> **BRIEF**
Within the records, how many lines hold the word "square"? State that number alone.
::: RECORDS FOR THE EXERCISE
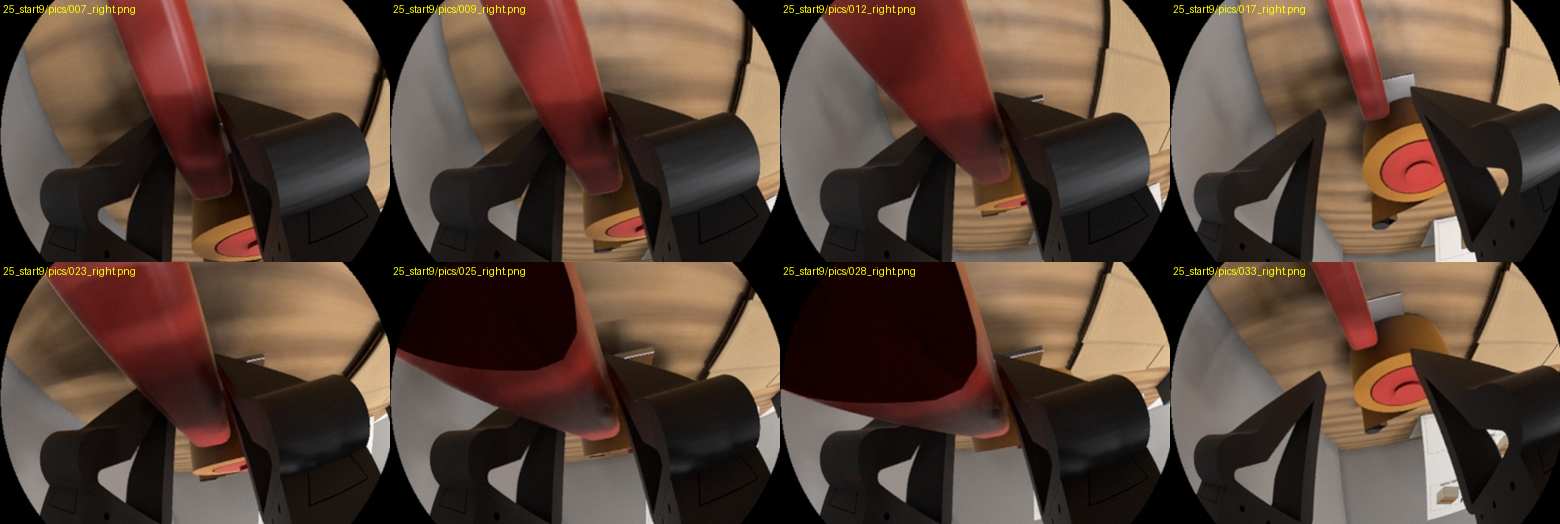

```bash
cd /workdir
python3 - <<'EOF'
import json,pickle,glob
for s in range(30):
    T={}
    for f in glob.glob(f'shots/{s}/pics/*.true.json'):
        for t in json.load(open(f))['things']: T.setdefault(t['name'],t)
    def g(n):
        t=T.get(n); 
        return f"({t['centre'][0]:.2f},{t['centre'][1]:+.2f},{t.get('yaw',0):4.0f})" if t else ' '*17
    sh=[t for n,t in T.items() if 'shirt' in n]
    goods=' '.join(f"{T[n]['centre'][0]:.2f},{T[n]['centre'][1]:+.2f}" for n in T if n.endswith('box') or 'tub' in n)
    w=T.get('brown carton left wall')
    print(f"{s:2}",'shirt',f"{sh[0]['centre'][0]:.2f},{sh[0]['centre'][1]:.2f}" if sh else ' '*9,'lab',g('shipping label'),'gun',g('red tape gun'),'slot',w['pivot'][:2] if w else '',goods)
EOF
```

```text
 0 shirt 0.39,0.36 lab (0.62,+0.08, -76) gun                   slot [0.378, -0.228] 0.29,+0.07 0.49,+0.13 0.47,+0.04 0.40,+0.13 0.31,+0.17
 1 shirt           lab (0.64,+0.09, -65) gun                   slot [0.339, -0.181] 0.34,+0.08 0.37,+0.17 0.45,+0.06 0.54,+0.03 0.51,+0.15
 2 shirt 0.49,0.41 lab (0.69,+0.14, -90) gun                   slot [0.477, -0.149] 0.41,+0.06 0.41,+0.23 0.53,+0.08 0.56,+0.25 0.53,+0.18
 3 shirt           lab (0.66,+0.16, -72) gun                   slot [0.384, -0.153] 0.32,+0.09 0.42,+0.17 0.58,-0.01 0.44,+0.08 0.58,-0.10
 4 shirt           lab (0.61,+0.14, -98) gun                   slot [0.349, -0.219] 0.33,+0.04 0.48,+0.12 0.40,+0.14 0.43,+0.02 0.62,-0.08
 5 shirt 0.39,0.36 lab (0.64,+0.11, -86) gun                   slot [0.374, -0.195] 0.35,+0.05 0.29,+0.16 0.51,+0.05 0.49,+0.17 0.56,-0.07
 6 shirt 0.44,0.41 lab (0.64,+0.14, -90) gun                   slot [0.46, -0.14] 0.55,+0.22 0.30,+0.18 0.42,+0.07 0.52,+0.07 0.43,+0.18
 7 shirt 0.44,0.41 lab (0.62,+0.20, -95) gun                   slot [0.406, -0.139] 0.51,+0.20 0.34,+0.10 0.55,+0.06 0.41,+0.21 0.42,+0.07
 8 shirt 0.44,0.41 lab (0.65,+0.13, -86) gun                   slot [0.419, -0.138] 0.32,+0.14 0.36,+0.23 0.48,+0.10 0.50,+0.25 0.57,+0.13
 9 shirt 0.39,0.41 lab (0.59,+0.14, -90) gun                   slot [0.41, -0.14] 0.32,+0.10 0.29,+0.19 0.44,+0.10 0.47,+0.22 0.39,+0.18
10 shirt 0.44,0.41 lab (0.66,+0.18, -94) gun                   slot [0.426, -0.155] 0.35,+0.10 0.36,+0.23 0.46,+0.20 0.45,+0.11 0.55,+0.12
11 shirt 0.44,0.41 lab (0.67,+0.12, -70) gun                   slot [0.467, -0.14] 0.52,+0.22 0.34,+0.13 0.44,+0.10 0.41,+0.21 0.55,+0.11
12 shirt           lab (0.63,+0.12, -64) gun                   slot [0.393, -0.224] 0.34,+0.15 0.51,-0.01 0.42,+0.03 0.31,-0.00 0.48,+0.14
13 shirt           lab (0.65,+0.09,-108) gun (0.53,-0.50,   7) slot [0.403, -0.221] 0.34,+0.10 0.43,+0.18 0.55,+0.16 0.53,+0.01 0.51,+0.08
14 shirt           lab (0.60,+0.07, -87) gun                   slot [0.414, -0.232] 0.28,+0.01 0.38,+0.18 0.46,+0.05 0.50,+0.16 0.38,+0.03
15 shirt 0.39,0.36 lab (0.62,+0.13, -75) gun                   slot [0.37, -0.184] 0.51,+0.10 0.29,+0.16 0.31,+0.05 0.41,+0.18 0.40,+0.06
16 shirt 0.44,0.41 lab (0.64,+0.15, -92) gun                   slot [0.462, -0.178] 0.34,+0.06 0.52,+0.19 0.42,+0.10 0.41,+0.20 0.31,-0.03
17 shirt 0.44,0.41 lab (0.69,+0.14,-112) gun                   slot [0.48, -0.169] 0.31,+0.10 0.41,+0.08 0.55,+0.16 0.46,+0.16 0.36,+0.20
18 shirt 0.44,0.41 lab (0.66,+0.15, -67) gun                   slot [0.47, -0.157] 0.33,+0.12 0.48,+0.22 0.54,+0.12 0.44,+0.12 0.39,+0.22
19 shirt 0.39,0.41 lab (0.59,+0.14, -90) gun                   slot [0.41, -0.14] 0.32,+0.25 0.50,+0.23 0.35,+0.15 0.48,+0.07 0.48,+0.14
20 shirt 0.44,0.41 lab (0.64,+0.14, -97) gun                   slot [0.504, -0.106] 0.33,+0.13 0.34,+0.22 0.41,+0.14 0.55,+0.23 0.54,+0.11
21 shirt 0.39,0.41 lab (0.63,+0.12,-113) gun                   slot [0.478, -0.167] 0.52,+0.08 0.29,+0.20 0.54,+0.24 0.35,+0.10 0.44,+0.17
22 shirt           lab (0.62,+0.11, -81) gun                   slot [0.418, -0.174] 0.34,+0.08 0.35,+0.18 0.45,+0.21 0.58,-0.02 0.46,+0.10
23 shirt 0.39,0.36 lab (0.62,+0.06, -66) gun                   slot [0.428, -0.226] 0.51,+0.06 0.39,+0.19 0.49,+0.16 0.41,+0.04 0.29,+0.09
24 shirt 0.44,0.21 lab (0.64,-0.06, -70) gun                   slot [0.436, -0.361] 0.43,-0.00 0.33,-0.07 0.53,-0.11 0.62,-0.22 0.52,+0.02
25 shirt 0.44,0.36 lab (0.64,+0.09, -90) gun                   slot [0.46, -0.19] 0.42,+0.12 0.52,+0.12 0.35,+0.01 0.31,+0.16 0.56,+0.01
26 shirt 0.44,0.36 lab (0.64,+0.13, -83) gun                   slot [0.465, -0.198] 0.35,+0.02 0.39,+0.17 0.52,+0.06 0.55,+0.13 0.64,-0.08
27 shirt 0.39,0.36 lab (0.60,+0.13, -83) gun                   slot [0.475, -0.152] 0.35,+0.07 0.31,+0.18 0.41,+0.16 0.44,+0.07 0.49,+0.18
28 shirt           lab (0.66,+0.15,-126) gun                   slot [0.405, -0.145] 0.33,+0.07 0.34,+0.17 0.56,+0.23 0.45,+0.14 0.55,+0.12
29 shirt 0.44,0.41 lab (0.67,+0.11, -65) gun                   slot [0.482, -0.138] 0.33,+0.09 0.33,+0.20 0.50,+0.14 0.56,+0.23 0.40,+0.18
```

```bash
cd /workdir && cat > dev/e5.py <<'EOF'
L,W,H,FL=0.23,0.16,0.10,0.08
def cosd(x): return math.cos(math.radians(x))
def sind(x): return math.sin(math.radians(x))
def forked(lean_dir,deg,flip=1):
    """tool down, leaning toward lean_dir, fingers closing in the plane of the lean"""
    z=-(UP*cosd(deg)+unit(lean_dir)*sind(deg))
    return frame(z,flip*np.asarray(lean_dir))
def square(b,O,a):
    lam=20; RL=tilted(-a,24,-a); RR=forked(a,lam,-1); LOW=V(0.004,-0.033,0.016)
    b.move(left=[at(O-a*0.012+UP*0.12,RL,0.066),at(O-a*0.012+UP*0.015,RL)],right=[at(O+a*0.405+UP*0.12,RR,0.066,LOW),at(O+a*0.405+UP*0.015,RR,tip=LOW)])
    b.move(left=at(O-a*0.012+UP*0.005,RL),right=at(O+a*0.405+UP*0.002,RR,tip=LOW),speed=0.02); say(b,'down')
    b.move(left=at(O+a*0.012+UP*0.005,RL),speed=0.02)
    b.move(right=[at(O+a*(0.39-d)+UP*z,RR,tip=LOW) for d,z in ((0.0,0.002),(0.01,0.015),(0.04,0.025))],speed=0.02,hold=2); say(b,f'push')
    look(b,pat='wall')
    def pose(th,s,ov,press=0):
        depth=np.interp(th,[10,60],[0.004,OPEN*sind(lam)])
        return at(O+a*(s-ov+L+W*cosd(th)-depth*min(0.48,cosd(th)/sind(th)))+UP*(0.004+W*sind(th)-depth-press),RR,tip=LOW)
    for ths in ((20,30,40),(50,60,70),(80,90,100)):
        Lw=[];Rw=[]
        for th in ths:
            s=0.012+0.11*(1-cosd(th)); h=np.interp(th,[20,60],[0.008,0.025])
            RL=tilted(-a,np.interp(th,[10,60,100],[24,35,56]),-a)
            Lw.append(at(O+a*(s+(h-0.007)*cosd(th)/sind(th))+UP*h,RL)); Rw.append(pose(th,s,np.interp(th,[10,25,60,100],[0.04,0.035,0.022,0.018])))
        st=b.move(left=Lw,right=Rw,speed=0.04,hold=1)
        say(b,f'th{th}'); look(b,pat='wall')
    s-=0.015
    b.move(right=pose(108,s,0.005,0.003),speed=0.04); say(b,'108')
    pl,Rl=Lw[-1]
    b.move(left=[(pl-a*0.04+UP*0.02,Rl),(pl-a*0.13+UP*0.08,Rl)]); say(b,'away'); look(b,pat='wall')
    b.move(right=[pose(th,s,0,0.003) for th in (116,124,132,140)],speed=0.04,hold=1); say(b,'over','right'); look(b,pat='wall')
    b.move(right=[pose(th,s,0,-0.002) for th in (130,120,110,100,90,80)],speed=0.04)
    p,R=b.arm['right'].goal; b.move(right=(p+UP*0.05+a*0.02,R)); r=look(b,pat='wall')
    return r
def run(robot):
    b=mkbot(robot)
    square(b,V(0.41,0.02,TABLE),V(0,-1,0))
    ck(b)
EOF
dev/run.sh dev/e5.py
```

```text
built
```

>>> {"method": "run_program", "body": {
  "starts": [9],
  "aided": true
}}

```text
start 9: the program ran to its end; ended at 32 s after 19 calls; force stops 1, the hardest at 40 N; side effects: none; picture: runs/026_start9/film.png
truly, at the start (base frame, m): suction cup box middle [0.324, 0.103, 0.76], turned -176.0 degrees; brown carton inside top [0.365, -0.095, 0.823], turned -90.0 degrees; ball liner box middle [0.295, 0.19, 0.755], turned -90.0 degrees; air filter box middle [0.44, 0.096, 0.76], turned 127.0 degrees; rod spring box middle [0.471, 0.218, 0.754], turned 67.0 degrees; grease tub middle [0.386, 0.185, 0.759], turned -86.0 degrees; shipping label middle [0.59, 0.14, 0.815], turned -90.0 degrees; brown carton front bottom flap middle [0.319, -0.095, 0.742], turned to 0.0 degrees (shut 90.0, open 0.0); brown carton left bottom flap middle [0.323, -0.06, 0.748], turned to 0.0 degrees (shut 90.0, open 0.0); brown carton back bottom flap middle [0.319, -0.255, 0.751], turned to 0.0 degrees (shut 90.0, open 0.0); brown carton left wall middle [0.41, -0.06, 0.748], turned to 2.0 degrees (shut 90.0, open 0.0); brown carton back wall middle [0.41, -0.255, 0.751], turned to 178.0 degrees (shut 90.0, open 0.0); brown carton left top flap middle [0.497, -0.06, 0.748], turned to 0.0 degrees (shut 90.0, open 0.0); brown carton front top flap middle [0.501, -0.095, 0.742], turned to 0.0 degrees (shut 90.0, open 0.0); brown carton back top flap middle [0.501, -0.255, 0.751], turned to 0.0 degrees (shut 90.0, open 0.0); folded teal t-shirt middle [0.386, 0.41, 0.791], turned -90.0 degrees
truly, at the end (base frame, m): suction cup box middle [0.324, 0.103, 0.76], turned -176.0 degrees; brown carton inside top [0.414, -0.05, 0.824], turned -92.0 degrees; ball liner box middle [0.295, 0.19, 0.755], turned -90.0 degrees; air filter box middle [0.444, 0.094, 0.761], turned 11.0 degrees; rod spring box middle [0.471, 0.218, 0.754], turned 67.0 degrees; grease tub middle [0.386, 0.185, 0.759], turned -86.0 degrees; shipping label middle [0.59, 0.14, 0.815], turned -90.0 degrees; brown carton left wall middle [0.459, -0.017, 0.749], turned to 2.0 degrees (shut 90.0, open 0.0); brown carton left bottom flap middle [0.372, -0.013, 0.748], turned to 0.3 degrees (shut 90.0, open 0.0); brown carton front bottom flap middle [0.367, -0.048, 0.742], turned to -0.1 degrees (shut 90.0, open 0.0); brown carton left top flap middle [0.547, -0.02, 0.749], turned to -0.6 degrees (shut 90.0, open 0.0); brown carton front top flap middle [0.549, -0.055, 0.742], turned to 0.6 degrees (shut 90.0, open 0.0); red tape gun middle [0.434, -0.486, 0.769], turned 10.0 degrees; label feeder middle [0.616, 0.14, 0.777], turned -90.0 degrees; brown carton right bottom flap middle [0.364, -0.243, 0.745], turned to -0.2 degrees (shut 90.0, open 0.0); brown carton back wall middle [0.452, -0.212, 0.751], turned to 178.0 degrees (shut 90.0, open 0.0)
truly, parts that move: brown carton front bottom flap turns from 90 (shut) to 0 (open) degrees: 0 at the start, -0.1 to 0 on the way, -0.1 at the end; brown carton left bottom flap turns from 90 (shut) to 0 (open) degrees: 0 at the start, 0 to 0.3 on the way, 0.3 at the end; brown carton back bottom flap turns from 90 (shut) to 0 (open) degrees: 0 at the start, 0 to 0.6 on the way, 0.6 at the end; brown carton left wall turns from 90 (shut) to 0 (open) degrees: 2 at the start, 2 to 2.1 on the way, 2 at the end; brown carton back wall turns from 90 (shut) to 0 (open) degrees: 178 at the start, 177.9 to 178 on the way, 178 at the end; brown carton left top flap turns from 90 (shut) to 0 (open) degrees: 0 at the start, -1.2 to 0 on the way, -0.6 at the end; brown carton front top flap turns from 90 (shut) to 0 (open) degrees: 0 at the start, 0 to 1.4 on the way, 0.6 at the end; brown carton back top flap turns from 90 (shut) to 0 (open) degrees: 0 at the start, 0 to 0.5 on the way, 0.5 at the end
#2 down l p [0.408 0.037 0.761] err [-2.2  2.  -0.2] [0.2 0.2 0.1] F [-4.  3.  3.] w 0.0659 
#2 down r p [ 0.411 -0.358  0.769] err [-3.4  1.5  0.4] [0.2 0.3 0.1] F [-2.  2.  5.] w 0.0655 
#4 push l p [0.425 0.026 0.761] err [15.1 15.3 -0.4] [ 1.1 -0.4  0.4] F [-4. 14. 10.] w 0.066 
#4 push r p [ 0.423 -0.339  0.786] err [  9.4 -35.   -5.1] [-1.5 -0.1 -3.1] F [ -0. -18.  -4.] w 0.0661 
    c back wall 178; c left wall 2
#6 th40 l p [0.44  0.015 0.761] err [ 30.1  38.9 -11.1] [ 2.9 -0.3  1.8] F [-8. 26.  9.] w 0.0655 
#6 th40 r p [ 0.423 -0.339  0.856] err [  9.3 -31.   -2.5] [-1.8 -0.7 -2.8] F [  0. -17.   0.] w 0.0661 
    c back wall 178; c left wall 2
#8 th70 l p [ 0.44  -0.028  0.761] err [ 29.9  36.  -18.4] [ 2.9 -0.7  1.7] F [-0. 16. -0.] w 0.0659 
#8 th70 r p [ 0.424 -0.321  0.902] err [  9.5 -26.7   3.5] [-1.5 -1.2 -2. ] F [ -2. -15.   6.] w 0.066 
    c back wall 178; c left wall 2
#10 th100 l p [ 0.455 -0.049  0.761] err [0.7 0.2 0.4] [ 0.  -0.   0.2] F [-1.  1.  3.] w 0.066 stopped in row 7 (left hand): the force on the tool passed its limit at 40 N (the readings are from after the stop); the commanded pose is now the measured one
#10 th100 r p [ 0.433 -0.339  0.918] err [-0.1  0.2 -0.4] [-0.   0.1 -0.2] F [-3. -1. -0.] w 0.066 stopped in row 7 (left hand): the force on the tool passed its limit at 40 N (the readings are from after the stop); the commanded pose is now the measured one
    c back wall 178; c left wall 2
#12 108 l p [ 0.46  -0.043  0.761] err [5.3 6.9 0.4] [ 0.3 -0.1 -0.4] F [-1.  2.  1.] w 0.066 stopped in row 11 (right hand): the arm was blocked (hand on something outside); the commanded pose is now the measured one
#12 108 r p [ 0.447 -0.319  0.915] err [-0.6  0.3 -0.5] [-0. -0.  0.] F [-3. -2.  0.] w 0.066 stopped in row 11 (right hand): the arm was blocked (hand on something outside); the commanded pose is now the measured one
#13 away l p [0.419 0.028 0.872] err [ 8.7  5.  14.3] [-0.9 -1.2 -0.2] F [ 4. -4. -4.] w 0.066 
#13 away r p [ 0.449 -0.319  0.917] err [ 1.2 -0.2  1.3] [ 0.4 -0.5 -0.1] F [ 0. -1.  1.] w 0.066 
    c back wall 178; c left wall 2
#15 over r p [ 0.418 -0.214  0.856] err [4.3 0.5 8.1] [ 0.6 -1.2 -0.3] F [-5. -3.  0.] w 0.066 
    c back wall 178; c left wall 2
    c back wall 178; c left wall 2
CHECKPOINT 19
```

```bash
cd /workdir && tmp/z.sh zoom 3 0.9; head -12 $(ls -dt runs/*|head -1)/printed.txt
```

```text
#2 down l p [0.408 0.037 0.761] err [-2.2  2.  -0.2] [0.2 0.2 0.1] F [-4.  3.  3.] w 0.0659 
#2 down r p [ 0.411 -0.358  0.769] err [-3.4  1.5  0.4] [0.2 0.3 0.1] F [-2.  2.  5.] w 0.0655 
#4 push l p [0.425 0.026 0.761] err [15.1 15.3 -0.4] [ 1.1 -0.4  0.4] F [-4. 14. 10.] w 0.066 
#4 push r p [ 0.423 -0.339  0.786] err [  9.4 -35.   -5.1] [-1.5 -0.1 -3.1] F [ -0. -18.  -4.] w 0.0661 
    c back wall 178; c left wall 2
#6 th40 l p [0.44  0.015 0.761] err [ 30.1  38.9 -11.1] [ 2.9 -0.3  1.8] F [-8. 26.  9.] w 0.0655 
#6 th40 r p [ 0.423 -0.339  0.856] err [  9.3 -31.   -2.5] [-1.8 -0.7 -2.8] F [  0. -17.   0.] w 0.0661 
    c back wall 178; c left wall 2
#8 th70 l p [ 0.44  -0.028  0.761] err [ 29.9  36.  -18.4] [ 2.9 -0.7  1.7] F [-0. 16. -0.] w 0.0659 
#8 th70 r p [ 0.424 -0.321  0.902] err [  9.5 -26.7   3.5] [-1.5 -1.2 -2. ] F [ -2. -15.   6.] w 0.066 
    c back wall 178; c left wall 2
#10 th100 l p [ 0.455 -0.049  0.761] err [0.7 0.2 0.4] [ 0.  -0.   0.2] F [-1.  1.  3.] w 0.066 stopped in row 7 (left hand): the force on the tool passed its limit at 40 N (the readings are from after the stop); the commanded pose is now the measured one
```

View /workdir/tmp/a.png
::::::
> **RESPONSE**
2